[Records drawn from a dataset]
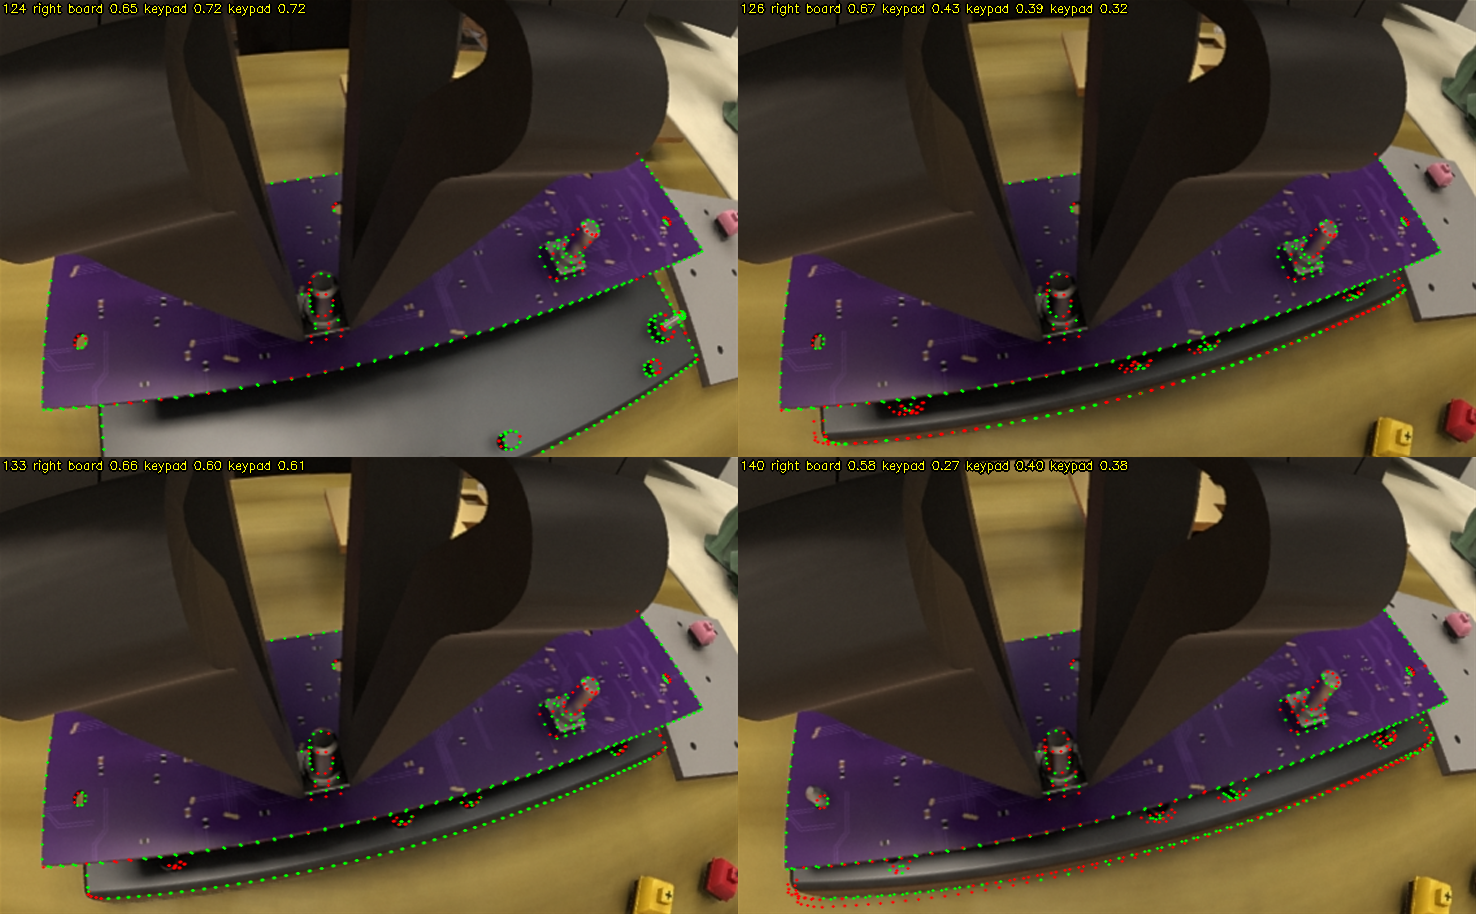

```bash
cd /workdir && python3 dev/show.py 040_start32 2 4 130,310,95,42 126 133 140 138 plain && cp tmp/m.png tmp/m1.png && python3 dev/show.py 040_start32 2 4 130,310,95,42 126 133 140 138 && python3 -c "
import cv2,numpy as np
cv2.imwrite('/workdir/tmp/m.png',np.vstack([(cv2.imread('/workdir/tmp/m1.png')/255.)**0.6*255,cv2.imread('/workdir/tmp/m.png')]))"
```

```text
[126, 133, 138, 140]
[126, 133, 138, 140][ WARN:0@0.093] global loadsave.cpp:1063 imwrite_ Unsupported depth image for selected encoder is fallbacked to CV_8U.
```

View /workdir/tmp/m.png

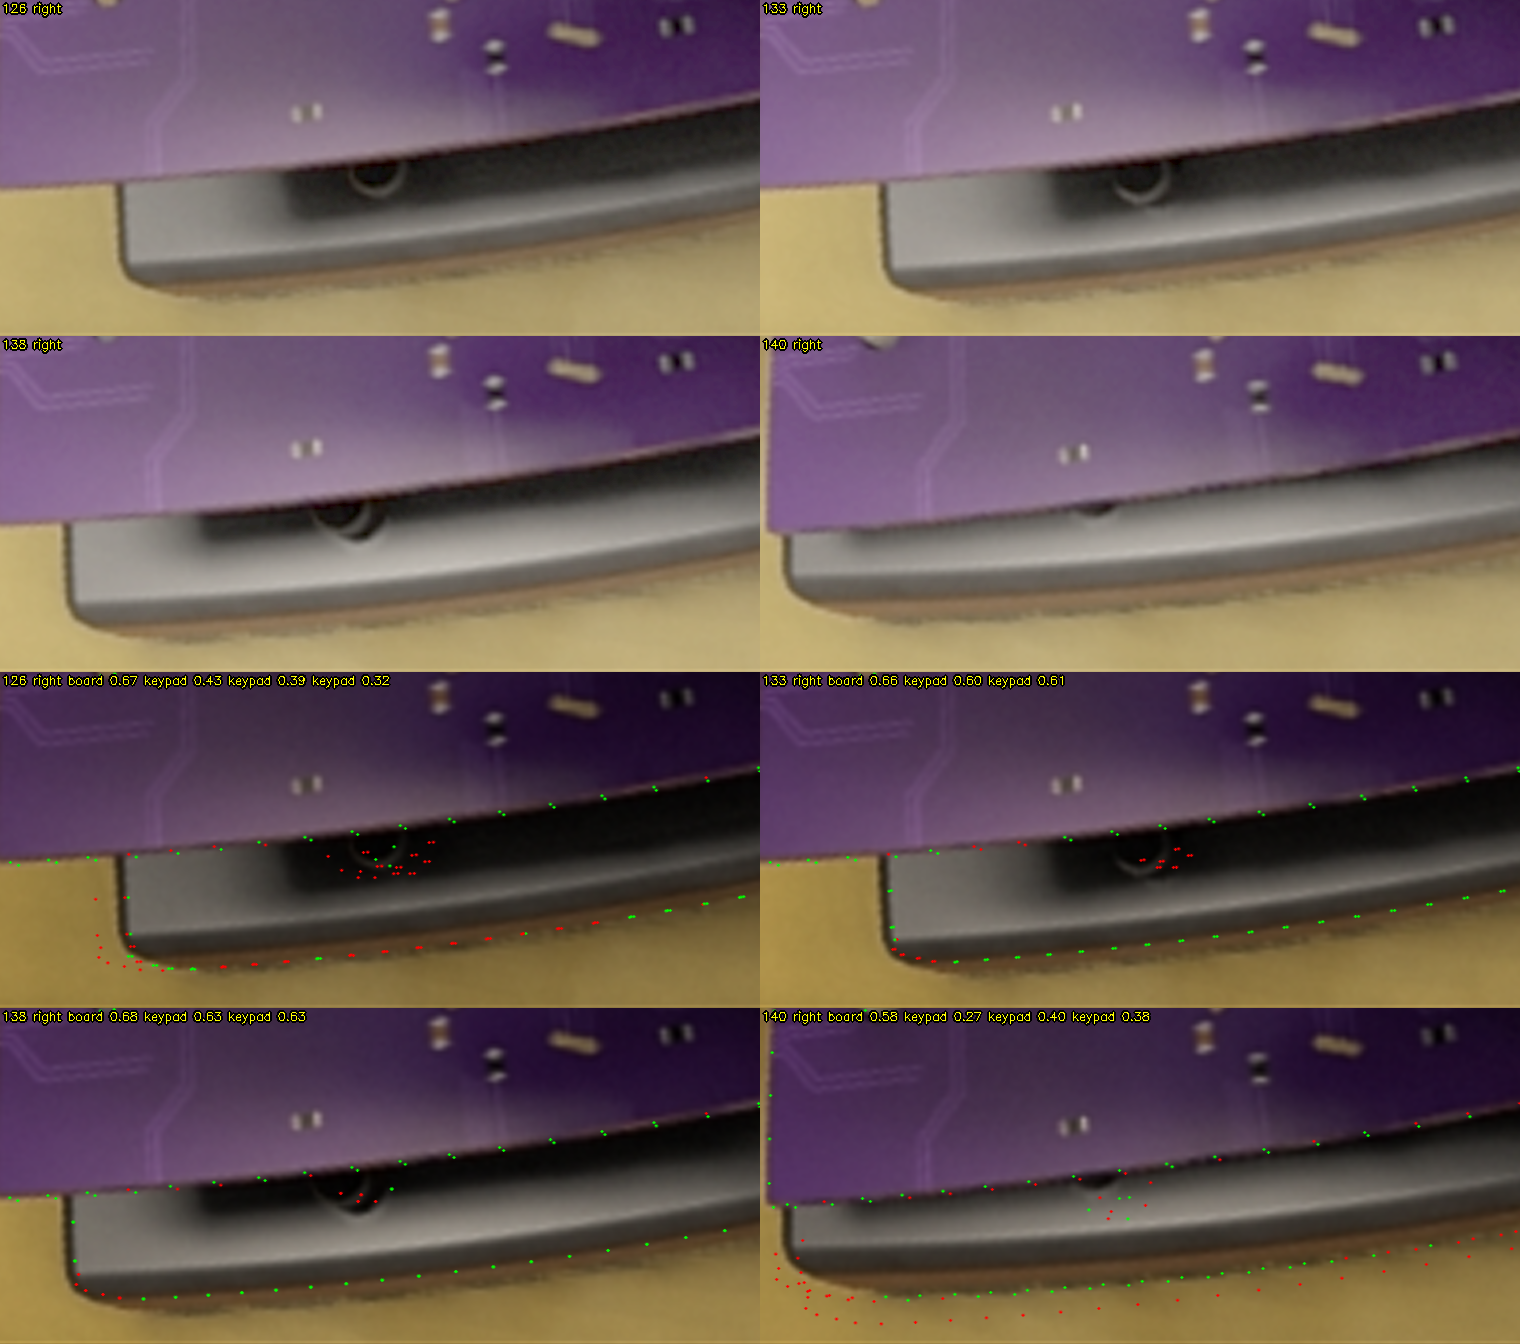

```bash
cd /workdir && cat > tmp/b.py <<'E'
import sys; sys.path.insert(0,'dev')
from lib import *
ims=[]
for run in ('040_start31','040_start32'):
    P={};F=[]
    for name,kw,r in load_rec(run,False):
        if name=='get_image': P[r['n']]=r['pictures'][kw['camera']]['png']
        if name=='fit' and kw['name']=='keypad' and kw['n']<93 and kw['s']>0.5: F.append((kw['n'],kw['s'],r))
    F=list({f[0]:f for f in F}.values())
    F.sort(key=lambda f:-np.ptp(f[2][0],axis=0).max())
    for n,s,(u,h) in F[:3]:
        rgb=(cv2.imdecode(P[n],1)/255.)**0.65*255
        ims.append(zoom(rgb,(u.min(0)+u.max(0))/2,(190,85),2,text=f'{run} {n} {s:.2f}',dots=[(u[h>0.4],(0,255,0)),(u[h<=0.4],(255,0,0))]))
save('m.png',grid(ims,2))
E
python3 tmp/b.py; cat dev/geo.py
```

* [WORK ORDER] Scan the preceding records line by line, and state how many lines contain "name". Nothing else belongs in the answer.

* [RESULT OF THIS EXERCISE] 3